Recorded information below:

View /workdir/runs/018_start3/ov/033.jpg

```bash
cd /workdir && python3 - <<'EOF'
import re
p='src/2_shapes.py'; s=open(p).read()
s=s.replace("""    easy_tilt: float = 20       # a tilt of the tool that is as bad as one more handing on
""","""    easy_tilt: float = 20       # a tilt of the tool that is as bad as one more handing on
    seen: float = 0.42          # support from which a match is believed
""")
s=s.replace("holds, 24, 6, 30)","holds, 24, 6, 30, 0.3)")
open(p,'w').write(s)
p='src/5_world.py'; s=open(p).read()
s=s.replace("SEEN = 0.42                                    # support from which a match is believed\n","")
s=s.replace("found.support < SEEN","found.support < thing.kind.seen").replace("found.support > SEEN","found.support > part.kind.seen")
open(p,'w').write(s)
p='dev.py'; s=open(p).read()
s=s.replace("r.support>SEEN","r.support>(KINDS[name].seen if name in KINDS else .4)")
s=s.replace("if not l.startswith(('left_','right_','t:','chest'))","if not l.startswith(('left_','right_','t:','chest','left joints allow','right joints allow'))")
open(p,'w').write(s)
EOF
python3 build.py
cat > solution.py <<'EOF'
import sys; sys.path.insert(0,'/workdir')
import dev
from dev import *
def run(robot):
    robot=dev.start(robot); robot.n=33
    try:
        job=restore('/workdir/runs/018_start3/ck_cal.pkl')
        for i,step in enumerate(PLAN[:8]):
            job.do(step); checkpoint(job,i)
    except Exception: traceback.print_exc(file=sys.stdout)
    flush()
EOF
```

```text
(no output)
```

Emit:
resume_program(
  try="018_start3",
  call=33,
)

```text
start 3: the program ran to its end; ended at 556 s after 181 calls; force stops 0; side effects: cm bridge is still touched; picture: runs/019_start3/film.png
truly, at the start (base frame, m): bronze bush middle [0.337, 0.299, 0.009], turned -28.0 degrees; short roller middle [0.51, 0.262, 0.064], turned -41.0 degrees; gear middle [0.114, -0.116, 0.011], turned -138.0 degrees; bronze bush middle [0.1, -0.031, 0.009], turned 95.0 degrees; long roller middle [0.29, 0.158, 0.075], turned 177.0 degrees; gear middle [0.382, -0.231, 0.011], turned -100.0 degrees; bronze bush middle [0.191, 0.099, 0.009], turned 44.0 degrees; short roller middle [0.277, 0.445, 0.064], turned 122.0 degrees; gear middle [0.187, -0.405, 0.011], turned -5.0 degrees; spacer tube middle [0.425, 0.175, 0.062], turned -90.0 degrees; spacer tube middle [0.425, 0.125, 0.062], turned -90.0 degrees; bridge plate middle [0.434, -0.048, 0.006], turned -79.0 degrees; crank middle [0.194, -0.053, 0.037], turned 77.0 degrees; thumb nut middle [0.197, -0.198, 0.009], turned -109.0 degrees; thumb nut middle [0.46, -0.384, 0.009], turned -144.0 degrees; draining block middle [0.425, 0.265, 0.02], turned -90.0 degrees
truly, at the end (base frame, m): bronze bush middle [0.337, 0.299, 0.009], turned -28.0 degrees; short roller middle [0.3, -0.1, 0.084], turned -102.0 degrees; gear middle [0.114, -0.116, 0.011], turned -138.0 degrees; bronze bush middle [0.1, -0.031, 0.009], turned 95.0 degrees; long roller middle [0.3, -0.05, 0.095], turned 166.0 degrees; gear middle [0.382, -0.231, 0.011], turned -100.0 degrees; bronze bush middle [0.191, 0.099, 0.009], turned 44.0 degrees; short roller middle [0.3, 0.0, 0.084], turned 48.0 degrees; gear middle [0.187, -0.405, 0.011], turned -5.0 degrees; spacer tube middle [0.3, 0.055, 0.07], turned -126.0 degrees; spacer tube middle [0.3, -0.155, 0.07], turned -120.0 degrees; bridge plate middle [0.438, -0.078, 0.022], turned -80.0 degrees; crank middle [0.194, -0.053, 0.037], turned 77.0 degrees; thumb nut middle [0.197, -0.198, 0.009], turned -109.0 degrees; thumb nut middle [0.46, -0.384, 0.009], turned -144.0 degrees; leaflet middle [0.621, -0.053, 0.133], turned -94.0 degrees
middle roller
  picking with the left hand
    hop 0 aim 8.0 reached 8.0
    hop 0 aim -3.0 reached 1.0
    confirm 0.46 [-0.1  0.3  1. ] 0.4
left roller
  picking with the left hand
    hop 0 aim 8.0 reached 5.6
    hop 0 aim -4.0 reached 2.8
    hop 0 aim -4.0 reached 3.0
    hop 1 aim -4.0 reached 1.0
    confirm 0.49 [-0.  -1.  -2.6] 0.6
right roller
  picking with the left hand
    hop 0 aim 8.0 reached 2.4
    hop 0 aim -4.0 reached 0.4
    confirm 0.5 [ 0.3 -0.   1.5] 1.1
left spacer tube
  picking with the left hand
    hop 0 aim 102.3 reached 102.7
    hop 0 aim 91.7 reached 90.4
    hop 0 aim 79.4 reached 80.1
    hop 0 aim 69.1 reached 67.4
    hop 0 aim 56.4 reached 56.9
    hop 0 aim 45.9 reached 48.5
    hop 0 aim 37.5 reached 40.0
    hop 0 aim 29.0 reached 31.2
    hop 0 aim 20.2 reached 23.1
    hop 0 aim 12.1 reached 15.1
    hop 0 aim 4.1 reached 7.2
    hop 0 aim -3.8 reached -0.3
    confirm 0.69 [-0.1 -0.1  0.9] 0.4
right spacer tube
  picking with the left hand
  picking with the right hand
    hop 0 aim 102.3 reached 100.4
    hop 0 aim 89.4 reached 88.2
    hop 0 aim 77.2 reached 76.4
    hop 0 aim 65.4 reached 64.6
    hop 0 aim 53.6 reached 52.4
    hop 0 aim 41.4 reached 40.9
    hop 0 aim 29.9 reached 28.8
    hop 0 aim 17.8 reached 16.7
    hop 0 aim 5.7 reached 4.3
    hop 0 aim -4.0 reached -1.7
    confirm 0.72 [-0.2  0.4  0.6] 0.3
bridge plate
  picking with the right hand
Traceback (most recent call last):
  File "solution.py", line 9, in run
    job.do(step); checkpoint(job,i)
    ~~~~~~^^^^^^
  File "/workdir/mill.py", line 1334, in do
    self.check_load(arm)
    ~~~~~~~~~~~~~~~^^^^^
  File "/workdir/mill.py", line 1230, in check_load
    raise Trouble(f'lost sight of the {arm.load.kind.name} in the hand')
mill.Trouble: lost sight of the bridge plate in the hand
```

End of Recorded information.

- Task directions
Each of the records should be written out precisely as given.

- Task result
View /workdir/runs/018_start3/ov/033.jpg

```bash
cd /workdir && python3 - <<'EOF'
import re
p='src/2_shapes.py'; s=open(p).read()
s=s.replace("""    easy_tilt: float = 20       # a tilt of the tool that is as bad as one more handing on
""","""    easy_tilt: float = 20       # a tilt of the tool that is as bad as one more handing on
    seen: float = 0.42          # support from which a match is believed
""")
s=s.replace("holds, 24, 6, 30)","holds, 24, 6, 30, 0.3)")
open(p,'w').write(s)
p='src/5_world.py'; s=open(p).read()
s=s.replace("SEEN = 0.42                                    # support from which a match is believed\n","")
s=s.replace("found.support < SEEN","found.support < thing.kind.seen").replace("found.support > SEEN","found.support > part.kind.seen")
open(p,'w').write(s)
p='dev.py'; s=open(p).read()
s=s.replace("r.support>SEEN","r.support>(KINDS[name].seen if name in KINDS else .4)")
s=s.replace("if not l.startswith(('left_','right_','t:','chest'))","if not l.startswith(('left_','right_','t:','chest','left joints allow','right joints allow'))")
open(p,'w').write(s)
EOF
python3 build.py
cat > solution.py <<'EOF'
import sys; sys.path.insert(0,'/workdir')
import dev
from dev import *
def run(robot):
    robot=dev.start(robot); robot.n=33
    try:
        job=restore('/workdir/runs/018_start3/ck_cal.pkl')
        for i,step in enumerate(PLAN[:8]):
            job.do(step); checkpoint(job,i)
    except Exception: traceback.print_exc(file=sys.stdout)
    flush()
EOF
```

```text
(no output)
```

Emit:
resume_program(
  try="018_start3",
  call=33,
)

```text
start 3: the program ran to its end; ended at 556 s after 181 calls; force stops 0; side effects: cm bridge is still touched; picture: runs/019_start3/film.png
truly, at the start (base frame, m): bronze bush middle [0.337, 0.299, 0.009], turned -28.0 degrees; short roller middle [0.51, 0.262, 0.064], turned -41.0 degrees; gear middle [0.114, -0.116, 0.011], turned -138.0 degrees; bronze bush middle [0.1, -0.031, 0.009], turned 95.0 degrees; long roller middle [0.29, 0.158, 0.075], turned 177.0 degrees; gear middle [0.382, -0.231, 0.011], turned -100.0 degrees; bronze bush middle [0.191, 0.099, 0.009], turned 44.0 degrees; short roller middle [0.277, 0.445, 0.064], turned 122.0 degrees; gear middle [0.187, -0.405, 0.011], turned -5.0 degrees; spacer tube middle [0.425, 0.175, 0.062], turned -90.0 degrees; spacer tube middle [0.425, 0.125, 0.062], turned -90.0 degrees; bridge plate middle [0.434, -0.048, 0.006], turned -79.0 degrees; crank middle [0.194, -0.053, 0.037], turned 77.0 degrees; thumb nut middle [0.197, -0.198, 0.009], turned -109.0 degrees; thumb nut middle [0.46, -0.384, 0.009], turned -144.0 degrees; draining block middle [0.425, 0.265, 0.02], turned -90.0 degrees
truly, at the end (base frame, m): bronze bush middle [0.337, 0.299, 0.009], turned -28.0 degrees; short roller middle [0.3, -0.1, 0.084], turned -102.0 degrees; gear middle [0.114, -0.116, 0.011], turned -138.0 degrees; bronze bush middle [0.1, -0.031, 0.009], turned 95.0 degrees; long roller middle [0.3, -0.05, 0.095], turned 166.0 degrees; gear middle [0.382, -0.231, 0.011], turned -100.0 degrees; bronze bush middle [0.191, 0.099, 0.009], turned 44.0 degrees; short roller middle [0.3, 0.0, 0.084], turned 48.0 degrees; gear middle [0.187, -0.405, 0.011], turned -5.0 degrees; spacer tube middle [0.3, 0.055, 0.07], turned -126.0 degrees; spacer tube middle [0.3, -0.155, 0.07], turned -120.0 degrees; bridge plate middle [0.438, -0.078, 0.022], turned -80.0 degrees; crank middle [0.194, -0.053, 0.037], turned 77.0 degrees; thumb nut middle [0.197, -0.198, 0.009], turned -109.0 degrees; thumb nut middle [0.46, -0.384, 0.009], turned -144.0 degrees; leaflet middle [0.621, -0.053, 0.133], turned -94.0 degrees
middle roller
  picking with the left hand
    hop 0 aim 8.0 reached 8.0
    hop 0 aim -3.0 reached 1.0
    confirm 0.46 [-0.1  0.3  1. ] 0.4
left roller
  picking with the left hand
    hop 0 aim 8.0 reached 5.6
    hop 0 aim -4.0 reached 2.8
    hop 0 aim -4.0 reached 3.0
    hop 1 aim -4.0 reached 1.0
    confirm 0.49 [-0.  -1.  -2.6] 0.6
right roller
  picking with the left hand
    hop 0 aim 8.0 reached 2.4
    hop 0 aim -4.0 reached 0.4
    confirm 0.5 [ 0.3 -0.   1.5] 1.1
left spacer tube
  picking with the left hand
    hop 0 aim 102.3 reached 102.7
    hop 0 aim 91.7 reached 90.4
    hop 0 aim 79.4 reached 80.1
    hop 0 aim 69.1 reached 67.4
    hop 0 aim 56.4 reached 56.9
    hop 0 aim 45.9 reached 48.5
    hop 0 aim 37.5 reached 40.0
    hop 0 aim 29.0 reached 31.2
    hop 0 aim 20.2 reached 23.1
    hop 0 aim 12.1 reached 15.1
    hop 0 aim 4.1 reached 7.2
    hop 0 aim -3.8 reached -0.3
    confirm 0.69 [-0.1 -0.1  0.9] 0.4
right spacer tube
  picking with the left hand
  picking with the right hand
    hop 0 aim 102.3 reached 100.4
    hop 0 aim 89.4 reached 88.2
    hop 0 aim 77.2 reached 76.4
    hop 0 aim 65.4 reached 64.6
    hop 0 aim 53.6 reached 52.4
    hop 0 aim 41.4 reached 40.9
    hop 0 aim 29.9 reached 28.8
    hop 0 aim 17.8 reached 16.7
    hop 0 aim 5.7 reached 4.3
    hop 0 aim -4.0 reached -1.7
    confirm 0.72 [-0.2  0.4  0.6] 0.3
bridge plate
  picking with the right hand
Traceback (most recent call last):
  File "solution.py", line 9, in run
    job.do(step); checkpoint(job,i)
    ~~~~~~^^^^^^
  File "/workdir/mill.py", line 1334, in do
    self.check_load(arm)
    ~~~~~~~~~~~~~~~^^^^^
  File "/workdir/mill.py", line 1230, in check_load
    raise Trouble(f'lost sight of the {arm.load.kind.name} in the hand')
mill.Trouble: lost sight of the bridge plate in the hand
```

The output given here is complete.